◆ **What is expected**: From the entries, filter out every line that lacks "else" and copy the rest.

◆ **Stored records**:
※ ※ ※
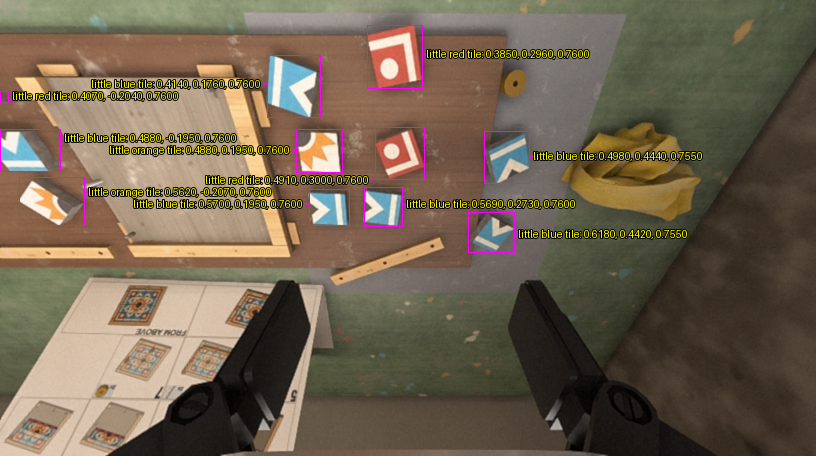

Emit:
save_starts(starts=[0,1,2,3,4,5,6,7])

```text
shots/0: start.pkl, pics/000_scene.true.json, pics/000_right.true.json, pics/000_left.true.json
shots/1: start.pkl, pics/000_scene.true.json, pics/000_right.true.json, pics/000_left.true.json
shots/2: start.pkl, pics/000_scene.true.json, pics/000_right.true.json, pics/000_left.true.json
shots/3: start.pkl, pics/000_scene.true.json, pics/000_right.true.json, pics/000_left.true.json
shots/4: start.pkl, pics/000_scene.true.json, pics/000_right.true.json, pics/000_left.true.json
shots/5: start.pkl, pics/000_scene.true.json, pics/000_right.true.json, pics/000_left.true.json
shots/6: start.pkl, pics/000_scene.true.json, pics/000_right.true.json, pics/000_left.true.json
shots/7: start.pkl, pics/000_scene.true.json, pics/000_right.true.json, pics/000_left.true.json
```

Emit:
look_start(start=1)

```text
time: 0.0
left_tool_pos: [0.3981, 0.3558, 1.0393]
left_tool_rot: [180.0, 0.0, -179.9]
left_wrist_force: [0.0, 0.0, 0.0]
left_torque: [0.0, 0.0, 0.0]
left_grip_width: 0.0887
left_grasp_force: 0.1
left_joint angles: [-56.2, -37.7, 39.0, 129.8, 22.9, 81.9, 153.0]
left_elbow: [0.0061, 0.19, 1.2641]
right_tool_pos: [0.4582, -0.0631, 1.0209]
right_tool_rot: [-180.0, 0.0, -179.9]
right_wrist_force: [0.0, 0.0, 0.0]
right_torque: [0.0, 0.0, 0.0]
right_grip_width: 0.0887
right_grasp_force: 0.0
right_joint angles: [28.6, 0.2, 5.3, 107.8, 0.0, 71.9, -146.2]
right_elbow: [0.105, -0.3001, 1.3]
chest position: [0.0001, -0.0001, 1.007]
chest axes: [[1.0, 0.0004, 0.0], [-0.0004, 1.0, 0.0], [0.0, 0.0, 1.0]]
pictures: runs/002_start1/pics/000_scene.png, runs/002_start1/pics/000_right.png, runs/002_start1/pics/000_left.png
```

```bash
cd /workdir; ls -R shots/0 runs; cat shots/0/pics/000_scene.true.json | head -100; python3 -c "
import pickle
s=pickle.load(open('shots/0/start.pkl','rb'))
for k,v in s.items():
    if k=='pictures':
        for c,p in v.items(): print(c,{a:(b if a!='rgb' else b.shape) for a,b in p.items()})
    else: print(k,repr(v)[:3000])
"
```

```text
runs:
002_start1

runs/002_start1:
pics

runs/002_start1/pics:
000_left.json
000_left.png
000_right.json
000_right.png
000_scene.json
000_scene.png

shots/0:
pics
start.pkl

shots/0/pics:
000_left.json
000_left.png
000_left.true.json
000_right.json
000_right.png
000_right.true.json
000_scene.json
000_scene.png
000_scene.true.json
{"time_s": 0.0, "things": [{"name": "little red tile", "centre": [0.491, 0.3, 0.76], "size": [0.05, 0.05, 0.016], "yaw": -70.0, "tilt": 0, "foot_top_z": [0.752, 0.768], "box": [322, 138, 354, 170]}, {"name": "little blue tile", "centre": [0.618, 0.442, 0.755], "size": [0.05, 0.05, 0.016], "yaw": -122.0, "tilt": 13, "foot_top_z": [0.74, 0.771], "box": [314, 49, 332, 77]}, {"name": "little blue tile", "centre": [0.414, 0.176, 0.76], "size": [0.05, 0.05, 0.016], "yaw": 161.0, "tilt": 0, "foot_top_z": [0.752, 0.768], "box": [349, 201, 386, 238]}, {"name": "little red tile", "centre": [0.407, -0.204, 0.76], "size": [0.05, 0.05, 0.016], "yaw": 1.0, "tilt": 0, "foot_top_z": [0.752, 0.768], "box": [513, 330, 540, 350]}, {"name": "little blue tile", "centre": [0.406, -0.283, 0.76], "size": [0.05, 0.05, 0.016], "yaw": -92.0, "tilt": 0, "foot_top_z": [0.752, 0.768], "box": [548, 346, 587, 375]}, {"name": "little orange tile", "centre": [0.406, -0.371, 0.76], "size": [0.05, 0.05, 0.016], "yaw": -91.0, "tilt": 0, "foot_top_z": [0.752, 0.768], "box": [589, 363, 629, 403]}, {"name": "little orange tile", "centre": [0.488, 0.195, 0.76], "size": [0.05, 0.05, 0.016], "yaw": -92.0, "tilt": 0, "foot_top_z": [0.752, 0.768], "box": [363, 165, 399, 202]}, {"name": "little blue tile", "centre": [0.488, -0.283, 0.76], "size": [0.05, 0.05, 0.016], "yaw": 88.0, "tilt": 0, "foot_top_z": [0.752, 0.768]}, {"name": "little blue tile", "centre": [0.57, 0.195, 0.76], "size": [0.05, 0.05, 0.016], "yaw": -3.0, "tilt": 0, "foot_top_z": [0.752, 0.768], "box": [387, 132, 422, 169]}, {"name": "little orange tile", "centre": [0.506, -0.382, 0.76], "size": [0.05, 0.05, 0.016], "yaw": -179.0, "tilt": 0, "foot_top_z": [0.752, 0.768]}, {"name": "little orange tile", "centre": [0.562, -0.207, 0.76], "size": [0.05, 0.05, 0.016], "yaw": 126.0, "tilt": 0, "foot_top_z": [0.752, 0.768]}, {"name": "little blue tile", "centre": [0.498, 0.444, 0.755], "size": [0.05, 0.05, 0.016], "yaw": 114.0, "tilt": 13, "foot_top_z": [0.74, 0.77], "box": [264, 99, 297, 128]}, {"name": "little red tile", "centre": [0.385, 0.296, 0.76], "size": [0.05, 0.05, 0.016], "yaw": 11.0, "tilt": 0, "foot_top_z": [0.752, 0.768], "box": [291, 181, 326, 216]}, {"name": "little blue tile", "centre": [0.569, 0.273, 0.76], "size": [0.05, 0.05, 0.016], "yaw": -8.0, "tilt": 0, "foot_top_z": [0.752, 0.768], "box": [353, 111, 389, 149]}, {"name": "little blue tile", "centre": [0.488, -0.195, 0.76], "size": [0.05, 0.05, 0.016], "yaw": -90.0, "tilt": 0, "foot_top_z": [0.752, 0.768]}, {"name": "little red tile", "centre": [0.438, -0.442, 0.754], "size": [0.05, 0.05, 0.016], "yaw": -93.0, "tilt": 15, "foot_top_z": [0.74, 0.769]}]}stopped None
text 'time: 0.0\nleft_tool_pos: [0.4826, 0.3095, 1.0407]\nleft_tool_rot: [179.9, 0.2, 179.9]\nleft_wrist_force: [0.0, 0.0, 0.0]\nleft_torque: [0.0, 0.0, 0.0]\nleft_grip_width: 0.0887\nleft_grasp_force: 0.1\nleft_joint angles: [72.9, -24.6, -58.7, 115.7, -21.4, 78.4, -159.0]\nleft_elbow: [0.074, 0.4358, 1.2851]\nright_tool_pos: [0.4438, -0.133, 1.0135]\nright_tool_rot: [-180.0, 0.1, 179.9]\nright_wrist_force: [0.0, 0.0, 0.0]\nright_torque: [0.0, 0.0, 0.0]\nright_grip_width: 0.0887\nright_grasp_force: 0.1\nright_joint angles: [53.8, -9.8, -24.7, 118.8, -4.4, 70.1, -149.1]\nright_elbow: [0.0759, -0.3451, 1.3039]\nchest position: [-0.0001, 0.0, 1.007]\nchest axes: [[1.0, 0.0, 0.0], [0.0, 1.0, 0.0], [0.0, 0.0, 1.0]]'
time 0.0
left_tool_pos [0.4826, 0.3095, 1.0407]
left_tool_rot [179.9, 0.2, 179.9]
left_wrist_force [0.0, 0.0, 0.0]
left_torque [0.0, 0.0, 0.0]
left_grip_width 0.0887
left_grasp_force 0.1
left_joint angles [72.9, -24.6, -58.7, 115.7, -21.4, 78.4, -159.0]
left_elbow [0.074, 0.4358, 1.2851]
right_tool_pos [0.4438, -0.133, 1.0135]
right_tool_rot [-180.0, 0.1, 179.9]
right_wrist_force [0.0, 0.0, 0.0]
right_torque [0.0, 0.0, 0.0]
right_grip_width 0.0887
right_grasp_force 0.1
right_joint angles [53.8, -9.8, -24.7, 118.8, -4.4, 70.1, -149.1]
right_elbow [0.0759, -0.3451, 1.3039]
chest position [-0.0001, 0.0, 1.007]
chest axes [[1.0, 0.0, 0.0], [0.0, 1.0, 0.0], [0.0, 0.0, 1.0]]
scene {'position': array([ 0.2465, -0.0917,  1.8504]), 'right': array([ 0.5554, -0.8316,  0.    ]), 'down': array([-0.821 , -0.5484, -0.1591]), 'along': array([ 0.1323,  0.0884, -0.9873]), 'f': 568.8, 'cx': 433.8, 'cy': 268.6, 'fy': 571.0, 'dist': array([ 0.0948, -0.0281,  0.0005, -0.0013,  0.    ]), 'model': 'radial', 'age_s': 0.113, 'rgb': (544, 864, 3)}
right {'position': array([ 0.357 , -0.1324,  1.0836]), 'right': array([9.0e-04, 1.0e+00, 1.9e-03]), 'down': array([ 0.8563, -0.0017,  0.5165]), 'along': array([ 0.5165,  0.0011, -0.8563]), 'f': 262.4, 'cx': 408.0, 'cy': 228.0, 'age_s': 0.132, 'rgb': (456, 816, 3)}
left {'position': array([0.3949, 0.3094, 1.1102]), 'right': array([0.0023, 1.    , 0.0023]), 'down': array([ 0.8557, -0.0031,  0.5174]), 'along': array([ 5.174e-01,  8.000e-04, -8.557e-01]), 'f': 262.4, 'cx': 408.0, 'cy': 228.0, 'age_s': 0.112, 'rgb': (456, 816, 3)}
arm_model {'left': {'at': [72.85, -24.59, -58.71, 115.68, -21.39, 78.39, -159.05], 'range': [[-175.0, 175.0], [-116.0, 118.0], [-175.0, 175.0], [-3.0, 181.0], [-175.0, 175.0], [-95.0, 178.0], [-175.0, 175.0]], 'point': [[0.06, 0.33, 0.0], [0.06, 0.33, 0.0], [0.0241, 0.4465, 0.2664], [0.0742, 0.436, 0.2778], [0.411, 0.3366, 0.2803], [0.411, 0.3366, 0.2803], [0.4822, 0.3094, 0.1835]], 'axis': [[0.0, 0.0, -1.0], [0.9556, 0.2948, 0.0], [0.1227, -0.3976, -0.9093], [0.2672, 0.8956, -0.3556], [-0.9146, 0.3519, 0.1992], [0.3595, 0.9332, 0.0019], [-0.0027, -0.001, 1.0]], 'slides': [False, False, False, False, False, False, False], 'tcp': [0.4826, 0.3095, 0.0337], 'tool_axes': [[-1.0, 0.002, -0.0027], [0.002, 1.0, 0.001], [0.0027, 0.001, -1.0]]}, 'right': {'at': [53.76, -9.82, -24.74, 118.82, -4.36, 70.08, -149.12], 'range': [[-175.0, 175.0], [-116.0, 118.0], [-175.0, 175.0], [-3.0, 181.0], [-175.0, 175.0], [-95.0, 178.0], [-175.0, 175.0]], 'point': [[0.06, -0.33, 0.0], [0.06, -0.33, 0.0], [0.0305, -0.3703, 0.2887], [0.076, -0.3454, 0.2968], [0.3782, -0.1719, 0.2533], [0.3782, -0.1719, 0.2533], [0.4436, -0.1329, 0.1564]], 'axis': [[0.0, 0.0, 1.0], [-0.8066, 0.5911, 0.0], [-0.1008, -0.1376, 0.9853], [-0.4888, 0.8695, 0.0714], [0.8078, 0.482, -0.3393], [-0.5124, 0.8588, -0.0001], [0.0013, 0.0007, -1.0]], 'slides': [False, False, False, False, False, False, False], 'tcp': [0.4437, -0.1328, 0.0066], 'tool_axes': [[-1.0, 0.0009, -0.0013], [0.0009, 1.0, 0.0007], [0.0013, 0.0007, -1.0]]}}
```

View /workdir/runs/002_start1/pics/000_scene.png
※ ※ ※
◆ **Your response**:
        for c,p in v.items(): print(c,{a:(b if a!='rgb' else b.shape) for a,b in p.items()})
    else: print(k,repr(v)[:3000])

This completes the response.